I am only intuitive, as far as that goes, and I simply look at your post and give what I feel. If I start checking your other posts to see what you have said, or what you have asked for, I can not do what I do. I feel sick that I did not know the gravity your despair, but it does not change what I have given to you as what I feel is the course forward. That is the rub. Does not change a thing I said, I just feel awful, and you have my deepest sympathies.

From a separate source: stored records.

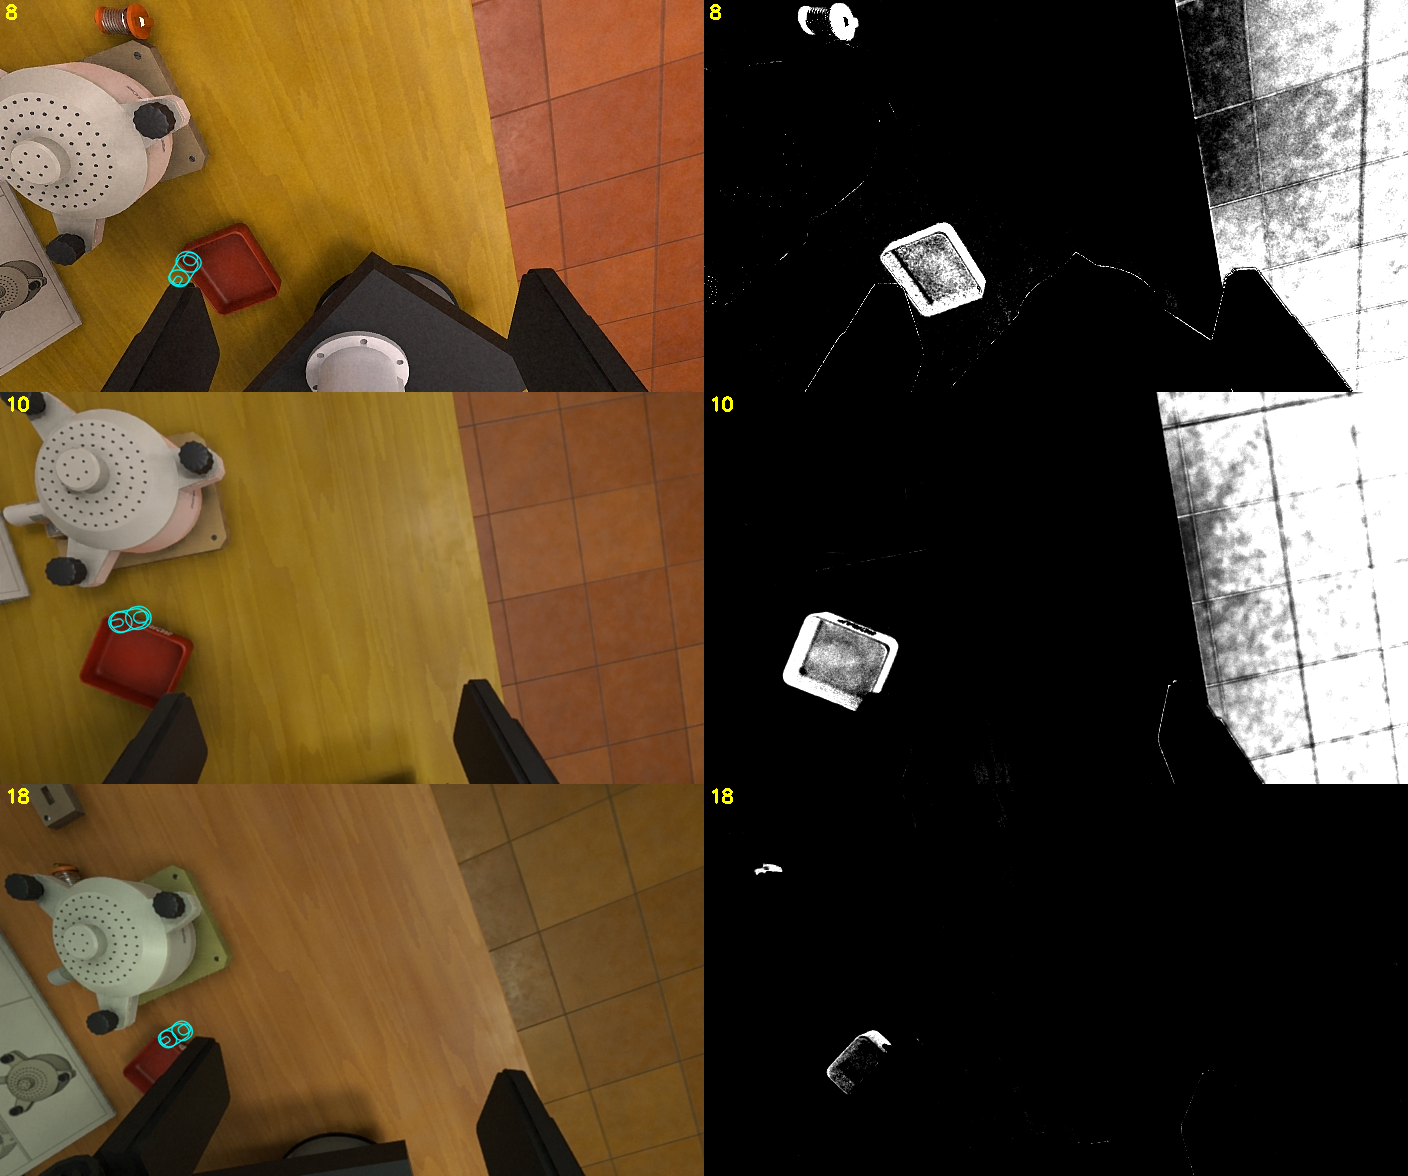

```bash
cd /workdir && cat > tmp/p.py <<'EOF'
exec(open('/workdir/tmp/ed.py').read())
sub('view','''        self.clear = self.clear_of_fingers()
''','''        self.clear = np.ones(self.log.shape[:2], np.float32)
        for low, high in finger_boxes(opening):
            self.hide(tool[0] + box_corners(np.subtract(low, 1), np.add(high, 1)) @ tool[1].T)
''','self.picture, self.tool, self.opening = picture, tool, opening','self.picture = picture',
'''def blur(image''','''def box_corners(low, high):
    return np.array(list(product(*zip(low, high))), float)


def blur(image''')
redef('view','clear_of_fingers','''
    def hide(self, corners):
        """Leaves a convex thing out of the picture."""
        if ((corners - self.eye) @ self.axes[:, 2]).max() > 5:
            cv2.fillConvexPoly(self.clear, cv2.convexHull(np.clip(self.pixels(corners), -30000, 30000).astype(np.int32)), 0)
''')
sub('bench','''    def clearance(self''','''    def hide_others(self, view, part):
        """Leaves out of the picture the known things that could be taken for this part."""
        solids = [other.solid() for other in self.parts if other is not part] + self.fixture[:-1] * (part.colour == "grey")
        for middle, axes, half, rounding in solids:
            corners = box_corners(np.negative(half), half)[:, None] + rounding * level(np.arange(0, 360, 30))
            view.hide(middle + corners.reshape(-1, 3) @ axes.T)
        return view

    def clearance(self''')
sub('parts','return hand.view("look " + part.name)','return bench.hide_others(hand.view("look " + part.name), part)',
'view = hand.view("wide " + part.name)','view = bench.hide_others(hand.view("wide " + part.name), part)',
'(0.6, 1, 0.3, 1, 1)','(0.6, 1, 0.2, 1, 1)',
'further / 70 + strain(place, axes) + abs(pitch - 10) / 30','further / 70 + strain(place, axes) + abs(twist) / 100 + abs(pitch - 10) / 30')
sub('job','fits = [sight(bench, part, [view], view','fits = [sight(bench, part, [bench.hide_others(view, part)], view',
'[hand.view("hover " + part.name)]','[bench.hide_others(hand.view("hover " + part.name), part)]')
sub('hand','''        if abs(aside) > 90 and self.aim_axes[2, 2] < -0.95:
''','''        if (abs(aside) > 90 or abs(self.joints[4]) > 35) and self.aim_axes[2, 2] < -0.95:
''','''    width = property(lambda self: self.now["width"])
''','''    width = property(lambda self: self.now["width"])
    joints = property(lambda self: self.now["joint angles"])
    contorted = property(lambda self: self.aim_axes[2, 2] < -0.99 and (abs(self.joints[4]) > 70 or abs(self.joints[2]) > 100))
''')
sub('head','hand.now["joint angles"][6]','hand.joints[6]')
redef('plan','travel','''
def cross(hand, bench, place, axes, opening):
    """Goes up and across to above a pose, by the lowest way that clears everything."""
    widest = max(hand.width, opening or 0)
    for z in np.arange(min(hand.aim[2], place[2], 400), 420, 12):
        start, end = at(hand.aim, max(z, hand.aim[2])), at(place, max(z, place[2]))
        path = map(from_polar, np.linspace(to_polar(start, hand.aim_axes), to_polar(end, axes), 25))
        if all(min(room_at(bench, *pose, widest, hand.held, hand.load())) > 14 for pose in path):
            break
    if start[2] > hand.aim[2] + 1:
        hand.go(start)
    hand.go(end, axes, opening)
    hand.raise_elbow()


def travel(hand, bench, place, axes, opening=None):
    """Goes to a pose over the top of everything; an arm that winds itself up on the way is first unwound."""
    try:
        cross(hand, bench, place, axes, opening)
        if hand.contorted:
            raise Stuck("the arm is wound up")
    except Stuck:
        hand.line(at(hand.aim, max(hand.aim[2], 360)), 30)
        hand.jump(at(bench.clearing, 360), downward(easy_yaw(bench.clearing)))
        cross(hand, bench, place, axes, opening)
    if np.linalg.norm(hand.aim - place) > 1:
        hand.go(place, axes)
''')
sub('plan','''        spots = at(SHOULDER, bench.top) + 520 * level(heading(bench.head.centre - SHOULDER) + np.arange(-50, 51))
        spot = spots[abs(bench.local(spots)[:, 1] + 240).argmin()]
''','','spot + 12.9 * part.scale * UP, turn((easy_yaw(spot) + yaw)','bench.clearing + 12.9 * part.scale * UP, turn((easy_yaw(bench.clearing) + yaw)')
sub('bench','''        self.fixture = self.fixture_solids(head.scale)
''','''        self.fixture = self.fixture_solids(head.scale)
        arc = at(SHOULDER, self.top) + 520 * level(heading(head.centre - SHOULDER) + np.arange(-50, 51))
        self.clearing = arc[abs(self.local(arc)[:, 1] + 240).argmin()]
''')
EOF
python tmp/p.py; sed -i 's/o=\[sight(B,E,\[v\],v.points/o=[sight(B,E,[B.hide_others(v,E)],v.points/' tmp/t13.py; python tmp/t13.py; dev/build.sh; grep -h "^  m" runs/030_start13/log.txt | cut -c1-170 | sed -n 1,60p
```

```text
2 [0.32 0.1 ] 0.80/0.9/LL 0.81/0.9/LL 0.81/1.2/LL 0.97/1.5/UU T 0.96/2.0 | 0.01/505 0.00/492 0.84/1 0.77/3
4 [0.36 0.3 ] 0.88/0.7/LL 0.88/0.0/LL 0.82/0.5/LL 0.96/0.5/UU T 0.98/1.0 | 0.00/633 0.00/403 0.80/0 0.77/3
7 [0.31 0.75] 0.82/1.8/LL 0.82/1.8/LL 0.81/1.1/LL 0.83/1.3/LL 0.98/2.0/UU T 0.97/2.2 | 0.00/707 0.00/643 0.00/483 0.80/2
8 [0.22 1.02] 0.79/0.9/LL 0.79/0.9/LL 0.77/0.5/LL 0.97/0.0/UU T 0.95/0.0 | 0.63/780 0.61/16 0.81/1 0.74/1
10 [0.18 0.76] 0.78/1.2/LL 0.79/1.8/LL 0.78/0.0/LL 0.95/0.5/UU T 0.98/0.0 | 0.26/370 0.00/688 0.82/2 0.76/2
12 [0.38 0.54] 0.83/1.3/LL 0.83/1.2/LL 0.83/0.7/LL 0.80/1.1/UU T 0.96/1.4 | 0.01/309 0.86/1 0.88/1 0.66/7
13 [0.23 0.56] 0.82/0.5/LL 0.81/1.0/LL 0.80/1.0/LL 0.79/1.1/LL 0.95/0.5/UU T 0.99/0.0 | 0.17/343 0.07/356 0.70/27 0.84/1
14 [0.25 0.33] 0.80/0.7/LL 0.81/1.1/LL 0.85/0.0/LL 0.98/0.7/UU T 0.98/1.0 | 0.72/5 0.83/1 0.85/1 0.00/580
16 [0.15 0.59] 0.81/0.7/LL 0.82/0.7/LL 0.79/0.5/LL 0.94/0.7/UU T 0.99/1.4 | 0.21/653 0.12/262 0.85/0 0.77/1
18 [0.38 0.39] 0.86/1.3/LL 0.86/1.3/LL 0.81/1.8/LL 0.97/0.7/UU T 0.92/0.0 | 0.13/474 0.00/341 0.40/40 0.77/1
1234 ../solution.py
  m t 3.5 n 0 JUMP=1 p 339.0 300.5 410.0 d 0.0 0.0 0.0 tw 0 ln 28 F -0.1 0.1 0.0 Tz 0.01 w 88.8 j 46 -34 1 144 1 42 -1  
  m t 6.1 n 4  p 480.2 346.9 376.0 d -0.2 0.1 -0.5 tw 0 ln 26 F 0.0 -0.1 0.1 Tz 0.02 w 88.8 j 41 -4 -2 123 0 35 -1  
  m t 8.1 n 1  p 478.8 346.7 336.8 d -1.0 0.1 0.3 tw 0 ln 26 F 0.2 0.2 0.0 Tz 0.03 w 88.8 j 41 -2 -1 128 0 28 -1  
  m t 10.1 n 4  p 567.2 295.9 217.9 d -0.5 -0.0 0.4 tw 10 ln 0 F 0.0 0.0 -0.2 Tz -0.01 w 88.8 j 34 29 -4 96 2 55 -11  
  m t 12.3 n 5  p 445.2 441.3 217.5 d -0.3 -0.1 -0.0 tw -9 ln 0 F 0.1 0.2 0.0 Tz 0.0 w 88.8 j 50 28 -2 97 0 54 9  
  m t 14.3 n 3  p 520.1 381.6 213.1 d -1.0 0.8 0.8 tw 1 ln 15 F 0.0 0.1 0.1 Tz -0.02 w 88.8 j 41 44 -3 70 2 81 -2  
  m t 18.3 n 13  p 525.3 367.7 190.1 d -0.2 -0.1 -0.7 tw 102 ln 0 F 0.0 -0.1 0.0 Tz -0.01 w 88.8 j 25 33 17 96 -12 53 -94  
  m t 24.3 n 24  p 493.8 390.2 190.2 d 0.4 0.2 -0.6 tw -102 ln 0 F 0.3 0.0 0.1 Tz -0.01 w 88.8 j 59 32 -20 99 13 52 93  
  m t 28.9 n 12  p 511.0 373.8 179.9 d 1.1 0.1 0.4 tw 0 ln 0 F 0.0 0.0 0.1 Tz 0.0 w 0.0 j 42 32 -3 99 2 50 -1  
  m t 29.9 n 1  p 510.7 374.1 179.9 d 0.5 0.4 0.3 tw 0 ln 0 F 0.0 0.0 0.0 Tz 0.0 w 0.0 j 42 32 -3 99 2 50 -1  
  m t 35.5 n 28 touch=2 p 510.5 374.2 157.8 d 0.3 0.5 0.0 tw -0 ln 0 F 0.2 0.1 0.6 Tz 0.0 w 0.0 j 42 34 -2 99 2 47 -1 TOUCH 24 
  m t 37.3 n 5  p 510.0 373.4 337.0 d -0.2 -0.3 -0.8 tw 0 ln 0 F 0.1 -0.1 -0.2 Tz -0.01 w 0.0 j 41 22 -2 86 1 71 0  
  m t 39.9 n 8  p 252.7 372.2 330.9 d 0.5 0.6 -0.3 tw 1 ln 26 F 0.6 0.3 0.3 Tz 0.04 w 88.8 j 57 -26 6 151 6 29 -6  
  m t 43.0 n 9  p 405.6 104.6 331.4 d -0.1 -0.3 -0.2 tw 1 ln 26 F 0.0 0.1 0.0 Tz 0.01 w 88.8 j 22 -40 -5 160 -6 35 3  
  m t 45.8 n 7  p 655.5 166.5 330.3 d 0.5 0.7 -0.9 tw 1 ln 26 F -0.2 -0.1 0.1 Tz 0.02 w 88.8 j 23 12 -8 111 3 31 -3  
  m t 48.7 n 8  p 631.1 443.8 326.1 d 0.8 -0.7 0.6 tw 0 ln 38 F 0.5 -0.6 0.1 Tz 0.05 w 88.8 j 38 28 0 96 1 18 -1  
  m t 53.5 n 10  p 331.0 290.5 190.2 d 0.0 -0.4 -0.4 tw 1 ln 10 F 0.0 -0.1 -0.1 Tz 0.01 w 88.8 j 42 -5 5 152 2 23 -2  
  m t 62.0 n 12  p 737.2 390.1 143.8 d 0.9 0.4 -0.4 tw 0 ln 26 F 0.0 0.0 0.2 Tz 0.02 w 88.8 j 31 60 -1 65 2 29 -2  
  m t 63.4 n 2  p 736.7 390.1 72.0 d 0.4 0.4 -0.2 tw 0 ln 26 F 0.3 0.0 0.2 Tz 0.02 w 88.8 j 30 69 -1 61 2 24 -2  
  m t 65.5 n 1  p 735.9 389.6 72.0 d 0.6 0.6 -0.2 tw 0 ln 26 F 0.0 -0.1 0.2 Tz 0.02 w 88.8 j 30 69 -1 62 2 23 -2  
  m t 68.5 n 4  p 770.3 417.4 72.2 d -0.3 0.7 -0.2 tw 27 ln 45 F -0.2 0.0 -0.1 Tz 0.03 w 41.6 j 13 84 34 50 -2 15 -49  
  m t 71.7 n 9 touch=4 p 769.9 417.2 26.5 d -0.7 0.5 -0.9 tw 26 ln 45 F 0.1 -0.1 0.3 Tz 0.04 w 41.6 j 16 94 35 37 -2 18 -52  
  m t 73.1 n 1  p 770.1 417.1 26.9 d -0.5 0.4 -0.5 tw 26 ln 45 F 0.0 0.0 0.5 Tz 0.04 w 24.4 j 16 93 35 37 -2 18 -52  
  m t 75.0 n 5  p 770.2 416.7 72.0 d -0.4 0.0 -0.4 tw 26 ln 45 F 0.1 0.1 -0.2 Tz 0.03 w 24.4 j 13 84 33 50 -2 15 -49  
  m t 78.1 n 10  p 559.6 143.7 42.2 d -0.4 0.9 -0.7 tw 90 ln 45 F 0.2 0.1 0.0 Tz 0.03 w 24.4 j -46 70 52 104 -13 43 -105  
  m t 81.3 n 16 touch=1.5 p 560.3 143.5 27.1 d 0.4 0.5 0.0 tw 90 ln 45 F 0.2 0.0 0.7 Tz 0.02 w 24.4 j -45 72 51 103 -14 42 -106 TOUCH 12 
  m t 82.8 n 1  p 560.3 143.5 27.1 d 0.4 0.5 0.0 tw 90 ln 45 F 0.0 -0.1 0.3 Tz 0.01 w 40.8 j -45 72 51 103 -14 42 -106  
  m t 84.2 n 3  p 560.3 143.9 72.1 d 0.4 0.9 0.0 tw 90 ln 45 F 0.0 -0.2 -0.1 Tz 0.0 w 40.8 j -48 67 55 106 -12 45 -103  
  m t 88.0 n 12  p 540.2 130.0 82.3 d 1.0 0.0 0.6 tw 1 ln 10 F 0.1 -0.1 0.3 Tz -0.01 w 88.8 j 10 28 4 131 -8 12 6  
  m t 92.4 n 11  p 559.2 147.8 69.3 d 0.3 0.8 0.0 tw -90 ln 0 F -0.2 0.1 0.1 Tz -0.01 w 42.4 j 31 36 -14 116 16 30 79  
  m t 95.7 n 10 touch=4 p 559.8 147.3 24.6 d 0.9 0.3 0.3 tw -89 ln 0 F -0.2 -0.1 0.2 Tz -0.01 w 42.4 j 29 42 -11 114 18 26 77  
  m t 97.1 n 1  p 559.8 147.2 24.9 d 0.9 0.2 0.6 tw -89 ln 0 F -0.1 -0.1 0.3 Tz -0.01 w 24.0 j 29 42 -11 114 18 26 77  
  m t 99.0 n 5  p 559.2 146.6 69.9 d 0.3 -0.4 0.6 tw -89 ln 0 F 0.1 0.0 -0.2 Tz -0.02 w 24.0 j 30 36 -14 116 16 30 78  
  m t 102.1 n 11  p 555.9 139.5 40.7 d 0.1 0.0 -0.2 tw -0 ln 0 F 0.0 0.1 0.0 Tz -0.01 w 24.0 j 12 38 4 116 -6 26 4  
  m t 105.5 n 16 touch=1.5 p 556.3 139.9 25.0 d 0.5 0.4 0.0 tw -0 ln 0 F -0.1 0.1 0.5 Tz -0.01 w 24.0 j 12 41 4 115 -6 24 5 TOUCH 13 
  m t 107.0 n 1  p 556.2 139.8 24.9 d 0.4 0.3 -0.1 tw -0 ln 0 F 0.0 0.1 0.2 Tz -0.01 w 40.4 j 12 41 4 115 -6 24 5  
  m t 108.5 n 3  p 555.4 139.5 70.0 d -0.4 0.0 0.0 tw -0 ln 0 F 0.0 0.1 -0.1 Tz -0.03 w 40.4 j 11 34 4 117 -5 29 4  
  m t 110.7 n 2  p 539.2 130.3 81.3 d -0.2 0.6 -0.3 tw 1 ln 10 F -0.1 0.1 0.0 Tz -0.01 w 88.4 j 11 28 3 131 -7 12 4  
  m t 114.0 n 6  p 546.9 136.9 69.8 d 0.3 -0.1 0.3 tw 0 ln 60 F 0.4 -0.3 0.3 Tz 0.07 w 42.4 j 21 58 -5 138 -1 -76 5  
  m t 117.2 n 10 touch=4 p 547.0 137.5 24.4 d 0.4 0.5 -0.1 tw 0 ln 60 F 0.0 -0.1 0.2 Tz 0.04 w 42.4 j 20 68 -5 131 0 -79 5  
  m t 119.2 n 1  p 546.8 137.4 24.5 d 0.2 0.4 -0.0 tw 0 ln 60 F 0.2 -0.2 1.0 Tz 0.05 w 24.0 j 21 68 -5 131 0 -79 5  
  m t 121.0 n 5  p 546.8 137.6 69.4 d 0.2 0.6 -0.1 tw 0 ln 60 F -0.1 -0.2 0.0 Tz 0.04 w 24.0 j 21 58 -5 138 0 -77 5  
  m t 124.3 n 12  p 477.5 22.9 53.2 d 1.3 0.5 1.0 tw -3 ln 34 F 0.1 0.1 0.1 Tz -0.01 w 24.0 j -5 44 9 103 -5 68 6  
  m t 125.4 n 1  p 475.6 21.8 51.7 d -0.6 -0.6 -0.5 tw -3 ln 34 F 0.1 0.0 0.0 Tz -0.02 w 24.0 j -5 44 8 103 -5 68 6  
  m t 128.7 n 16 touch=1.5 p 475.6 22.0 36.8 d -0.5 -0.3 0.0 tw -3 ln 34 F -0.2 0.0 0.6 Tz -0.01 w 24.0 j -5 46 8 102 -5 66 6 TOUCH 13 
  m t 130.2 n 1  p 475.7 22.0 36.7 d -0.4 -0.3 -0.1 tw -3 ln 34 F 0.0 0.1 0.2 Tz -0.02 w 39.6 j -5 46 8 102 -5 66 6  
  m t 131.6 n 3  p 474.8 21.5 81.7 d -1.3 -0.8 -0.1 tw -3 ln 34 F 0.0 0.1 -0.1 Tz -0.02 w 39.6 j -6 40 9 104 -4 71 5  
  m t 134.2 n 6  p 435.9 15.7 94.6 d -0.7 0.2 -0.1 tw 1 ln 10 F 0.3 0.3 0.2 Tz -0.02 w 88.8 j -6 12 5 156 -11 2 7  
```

That said, the common sense advice I offered regarding seeking counseling is a wonderful way to move forward quickly. You can do it on your own, but being guided is much quicker, and if you find someone who is easy to talk to, much easier. Beyond that, get involved in something that interests you, anything. It will have to involve people, animals, plants something living. You need to be around life to feel alive. Your faith in God has gotten you this far, and continue to keep that strong. But remember if a member of the clergy gets a broken bone, they go to a doctor, not because they lost faith in God, but because that is what a doctor does. Your outlook needs adjusted, just make sure that is not a medical problem. Three years is a long time, that concerns me. And it bothers me that I feel nothing further regarding these new questions, but like I said, if I research I can not do what I do. And this is a case and point right here.
God Bless You Minnie,
I know what you say about this house being a tomb, that's how I also feel. I just can't seem to enjoy it or feel any warmth in it now. I know I have to get out into the world and being summer is coming on, that will happen more. I have had little desire to do much of anything but take care of this house. Please don't feel bad about not know more of what I gone thru, I am a very hard person to read, have been told that by many. I don't know if it's because I'm a Gemini or not. I appreciate your even taking the time to write me at all. I have talked to Beth on here and I have tried to connect with my Angels. I'm not sure how to even to it. I have read and re read your advice, it makes sense and by coming onto this site I know has been a good step. I have gotten some good advice. A lot of these things are inside my head somewhere but I needed someone to just bring them out.